Authors: Annika Johnson, Anastasia Papadopoulou, Stefania Simion
The project piloted a Python workshop on data visualisation, implemented through a supportive pair programming approach, which is widely used in the industry among computer scientists, as well as in computer science education., It offered students the opportunity to work together and learn from others across different year groups and programmes. Programmes facing teaching in large cohort settings can create a higher demand for activities that strengthen our student community. Adopting pair programming in a co-curricular setting allowed us to embed vertical integration and teamwork, increasing the students’ community spirit.
Moreover, the project increased the students’ employability skills and preparedness for the professional world. Many students compete for spring-weeks and internships during their studies, but not every student is able to secure a placement at the time they want it, which can leaves them dispirited. This project offered students an alternative, unique challenge which they could still use to demonstrate their skill and professional development to future employers.
The combination of pair programming and authentic data tasks allowed students to practice navigating uncertainty in a supportive environment and develop their own solutions to challenges they will likely encounter in industry.
During the 2023 spring break we ran a week-long workshop on data visualisations in Python for complete beginners. Although run by staff in the School of Economics, the workshop was open to all students across the university. 28 students participated, with 54% from the School of Economics, 68% international students, and 43% MSc students.

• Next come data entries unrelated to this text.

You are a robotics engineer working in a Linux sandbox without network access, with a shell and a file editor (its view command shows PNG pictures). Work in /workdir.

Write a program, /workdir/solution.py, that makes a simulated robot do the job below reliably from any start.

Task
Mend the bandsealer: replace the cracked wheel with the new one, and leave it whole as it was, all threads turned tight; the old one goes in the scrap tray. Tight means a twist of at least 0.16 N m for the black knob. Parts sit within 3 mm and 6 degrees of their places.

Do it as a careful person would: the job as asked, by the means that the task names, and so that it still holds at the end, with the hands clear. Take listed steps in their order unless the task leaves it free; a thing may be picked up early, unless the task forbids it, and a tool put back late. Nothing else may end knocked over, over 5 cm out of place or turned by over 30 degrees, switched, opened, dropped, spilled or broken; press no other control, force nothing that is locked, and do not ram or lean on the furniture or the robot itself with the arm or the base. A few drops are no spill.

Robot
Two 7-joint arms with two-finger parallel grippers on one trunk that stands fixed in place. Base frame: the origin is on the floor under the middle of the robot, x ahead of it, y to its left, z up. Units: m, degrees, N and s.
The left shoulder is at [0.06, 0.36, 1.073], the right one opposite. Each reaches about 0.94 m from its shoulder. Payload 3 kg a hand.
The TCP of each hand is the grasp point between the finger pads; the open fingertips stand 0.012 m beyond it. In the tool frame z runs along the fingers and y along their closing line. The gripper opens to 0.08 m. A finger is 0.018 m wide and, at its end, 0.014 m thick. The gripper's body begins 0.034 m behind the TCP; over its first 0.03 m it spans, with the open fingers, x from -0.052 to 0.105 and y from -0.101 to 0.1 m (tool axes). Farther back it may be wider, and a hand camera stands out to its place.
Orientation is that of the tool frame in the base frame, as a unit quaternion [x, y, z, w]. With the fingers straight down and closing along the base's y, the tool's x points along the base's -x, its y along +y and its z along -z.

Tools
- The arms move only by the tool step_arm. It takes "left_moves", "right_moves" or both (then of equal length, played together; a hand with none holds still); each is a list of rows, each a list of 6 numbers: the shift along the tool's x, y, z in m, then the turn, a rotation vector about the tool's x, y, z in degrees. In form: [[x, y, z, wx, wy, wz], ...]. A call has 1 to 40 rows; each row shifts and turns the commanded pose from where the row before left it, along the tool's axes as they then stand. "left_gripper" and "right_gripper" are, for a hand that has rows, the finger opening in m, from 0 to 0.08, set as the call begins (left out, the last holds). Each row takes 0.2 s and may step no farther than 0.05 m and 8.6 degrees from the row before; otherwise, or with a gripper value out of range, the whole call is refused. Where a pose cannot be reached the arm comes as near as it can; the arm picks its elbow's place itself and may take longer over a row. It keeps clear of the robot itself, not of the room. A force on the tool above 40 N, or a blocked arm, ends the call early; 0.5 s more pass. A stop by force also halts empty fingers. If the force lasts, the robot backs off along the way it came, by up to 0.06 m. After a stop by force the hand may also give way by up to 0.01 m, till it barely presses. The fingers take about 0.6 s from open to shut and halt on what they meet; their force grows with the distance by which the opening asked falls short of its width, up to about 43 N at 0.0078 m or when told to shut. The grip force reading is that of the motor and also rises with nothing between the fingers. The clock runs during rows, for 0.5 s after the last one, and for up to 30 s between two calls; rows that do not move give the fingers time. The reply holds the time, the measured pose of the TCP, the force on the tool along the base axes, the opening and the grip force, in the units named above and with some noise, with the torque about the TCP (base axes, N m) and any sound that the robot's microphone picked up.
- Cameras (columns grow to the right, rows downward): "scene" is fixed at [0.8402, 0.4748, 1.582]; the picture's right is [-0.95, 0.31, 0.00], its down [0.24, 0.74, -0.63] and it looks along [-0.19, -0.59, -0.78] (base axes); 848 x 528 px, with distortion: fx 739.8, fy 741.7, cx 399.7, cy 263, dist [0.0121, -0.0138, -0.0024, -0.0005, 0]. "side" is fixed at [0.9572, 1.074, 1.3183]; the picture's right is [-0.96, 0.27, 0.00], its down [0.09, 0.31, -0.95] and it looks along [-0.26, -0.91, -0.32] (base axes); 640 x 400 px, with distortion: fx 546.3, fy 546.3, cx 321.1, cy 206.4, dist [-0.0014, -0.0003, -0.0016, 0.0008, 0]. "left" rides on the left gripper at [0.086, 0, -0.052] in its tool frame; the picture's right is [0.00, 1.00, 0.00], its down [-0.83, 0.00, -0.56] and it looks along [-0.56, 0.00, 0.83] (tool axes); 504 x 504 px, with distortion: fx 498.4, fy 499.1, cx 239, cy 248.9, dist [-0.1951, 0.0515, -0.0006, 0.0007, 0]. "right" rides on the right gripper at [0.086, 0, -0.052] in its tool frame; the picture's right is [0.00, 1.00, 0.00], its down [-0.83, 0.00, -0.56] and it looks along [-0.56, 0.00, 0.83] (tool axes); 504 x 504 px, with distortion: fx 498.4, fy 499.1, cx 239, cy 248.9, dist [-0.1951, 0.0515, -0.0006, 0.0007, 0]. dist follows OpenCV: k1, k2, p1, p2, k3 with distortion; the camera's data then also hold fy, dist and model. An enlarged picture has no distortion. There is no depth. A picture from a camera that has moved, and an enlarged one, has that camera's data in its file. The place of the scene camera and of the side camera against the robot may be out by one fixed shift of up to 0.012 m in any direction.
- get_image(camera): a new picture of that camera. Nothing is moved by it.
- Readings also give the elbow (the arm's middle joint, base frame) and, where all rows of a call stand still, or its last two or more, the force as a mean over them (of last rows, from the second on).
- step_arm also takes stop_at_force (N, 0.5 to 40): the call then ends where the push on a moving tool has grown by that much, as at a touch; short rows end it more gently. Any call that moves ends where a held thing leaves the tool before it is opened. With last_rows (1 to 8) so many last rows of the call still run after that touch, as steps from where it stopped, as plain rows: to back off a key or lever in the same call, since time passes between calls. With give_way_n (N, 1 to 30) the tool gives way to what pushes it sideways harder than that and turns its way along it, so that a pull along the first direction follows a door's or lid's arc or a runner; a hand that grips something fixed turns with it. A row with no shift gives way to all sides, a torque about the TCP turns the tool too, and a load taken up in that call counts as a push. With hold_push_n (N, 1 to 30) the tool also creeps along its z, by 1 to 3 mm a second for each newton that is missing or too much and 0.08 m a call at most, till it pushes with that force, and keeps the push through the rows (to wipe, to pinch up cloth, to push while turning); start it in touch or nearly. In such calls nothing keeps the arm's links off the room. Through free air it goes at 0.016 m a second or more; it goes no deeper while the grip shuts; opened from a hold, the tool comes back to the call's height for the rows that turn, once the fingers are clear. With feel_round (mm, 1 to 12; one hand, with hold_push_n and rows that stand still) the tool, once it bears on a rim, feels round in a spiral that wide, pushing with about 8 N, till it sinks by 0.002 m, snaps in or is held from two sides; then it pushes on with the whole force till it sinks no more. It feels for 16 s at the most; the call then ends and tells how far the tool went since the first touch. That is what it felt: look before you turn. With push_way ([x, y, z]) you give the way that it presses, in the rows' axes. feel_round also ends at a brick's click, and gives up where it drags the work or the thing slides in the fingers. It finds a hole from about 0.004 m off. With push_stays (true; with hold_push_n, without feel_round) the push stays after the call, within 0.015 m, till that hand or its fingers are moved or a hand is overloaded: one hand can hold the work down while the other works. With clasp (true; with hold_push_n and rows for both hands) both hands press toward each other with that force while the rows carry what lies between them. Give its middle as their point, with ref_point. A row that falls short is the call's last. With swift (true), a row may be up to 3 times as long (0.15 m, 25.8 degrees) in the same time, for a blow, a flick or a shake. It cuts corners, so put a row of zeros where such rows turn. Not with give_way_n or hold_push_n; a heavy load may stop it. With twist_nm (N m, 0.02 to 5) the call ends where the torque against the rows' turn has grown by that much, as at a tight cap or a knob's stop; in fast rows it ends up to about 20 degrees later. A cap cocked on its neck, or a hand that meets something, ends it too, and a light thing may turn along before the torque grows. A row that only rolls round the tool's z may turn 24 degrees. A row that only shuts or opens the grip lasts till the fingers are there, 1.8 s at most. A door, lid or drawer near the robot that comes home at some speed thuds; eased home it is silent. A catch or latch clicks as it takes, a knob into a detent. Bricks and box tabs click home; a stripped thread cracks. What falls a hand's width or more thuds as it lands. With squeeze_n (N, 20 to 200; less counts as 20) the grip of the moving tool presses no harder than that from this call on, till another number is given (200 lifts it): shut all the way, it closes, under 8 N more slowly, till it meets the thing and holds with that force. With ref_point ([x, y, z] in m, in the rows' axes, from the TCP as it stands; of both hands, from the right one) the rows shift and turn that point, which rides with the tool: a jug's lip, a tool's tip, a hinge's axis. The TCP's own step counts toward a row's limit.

Overall, we had 5 half-day sessions in which students worked in pairs on pre-defined tasks that took them from basic Python introductory commands to producing various data visualisations with different data sets. In the first session we introduced the concept of pair programming, i.e., one person uses the keyboard (the driver) and the other provides direction (the navigator) and encouraged students to work with their partner until the end of the event. Pair programming has been shown to be effective in students learning new programming skills. Moreover, this method, as a collaborative learning process, helped us to enhance the social aspect of the event and students’ connectedness to each other.,
For all the coding tasks the students used Google Colaboratory, an online platform, which allowed them to share their work with their partner. We used a hands-on approach minimising our intervention by creating bespoke cheat sheets that helped students to complete several tasks each day. To increase the social and relaxed atmosphere in the classroom we played background music, and we encouraged participants to talk to each other and take breaks when they felt they need to. Also, at the end of each day, they had to answer a short quiz with small prizes (like £10 amazon vouchers and Easter eggs).
At the end of the third day, we introduced a challenge. For this, we teamed up two pairs (four people in total), and they had to use any dataset they wanted to create 2-3 data visualisations, that would enable them to answer the question: “If Bristol were a country, how would you rank it against other countries?”. On the last day we had an informal poster session, where students shared their outputs with each other and with two guest judges drawn from the research community. Notably, both judges were positively surprised by the students’ outputs, enthusiasm, and the nice and friendly atmosphere of the room. The top three teams won £50 Amazon vouchers or books.
We administered surveys to students throughout the event and overall, the participants’ feedback was very positive. Most students underlined that they enjoyed working in teams, they embraced the social aspect of the event, and the use of prizes (as can be also seen the two figures below). Figure 1 shows a word cloud produced by students’ answers on what they particularly liked throughout the event.
Note: data are based on a sample of 19 students who gave feedback on the last day. Word cloud from answers to the question “What worked well? Is there any part of the whole event that you particularly liked?”
Figure 2 provides some comments about the event from participants, as well as our two undergraduate Research Assistants. The comments focus mainly on the importance of the social atmosphere and the effectiveness of pair programming to enhance collaboration.
Several students posted also about their experience in LinkedIn with their posts having high visibility, contributing towards their employability.
Note: the green bubbles show feedback from participants, while the purple feedback from our two undergraduate Economics students Research Assistants
We think that the event created interesting avenues for future research, but also extended implementation in different contexts. Our goal is now to scale the event to around 100 students, offering a greater number the opportunity to participate in an authentic activity, and providing them with extremely valuable hard and soft employability skills. There is also further investigation to be done on the effect of our teaching innovations versus traditional means of teaching on student performance and group dynamics when bringing together students from a diverse range of backgrounds and experiences.